Posted on:2005-04-15Degree:Ph.DType:Thesis
University:University of Southern CaliforniaCandidate:Sonnenschein, Aaron HueyFull Text:PDF
GTID:2455390008491664Subject:Language
Abstract/Summary:
In this dissertation, I provide a grammatical description of San Bartolome Zoogocho Zapotec, an endangered Otomanguean language spoken in the southern Mexican state of Oaxaca. The initial six chapters are concerned with providing a description of the major grammatical features of the language, while the final two examine two major current theoretical issues: parts-of-speech and word order.; The first six chapters provide descriptions of the ethnographic and sociolinguistic situations of the Zoogocho Zapotec community, the sounds of the language, the pronominal system, the morphology, and the syntax of the language. While no particular theoretical framework is used, the inspiration for much of the description comes from the typological universal grammar research program.
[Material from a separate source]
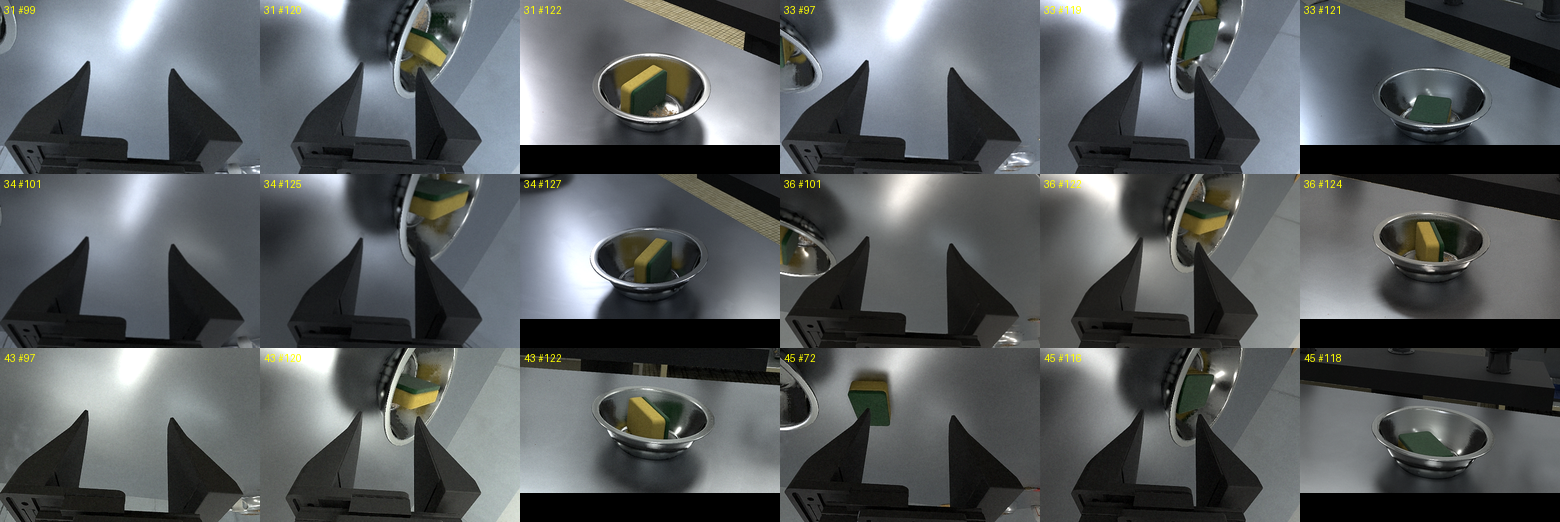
SBZZ (as I will refer to San Bartolome Zoogocho Zapotec) is a tonal language which can be complex phonologically. It is an agglutinative, slightly fusional language. It is a prototypical VSO language having prepositions, NAdj, NDem, NGen, and NRel orders. Various means of combining clauses exist, including complementation, coordination, and relativization.; Chapter Seven is an examination of the lexical classes present in SBZZ. While I try to define necessary and sufficient conditions for each lexical class, it can be difficult to find conditions which are both necessary and sufficient. I try to rely, therefore, on multiple definitions which, while informed by a variety of cross-linguistic data, are based on and presented by the SBZZ grammar. I devote much of the discussion to the grammaticalization of relational nouns, a topic which has received a great deal of discussion in the literature, both specifically for Zapotecan and Otomanguean languages and more generally. I conclude that relational nouns are a separate category from prepositions and regular nouns in SBZZ, while sharing characteristics with both.; In Chapter Eight, I examine verb initial word order, place SBZZ in two typologies of verb initial languages, and compare a study of word order in two SBZZ texts with other textual studies of word order in verb initial languages. Chapter Eight also confirms a hypothesis about the processing of VSO languages which comes from the processing theory of John A. Hawkins.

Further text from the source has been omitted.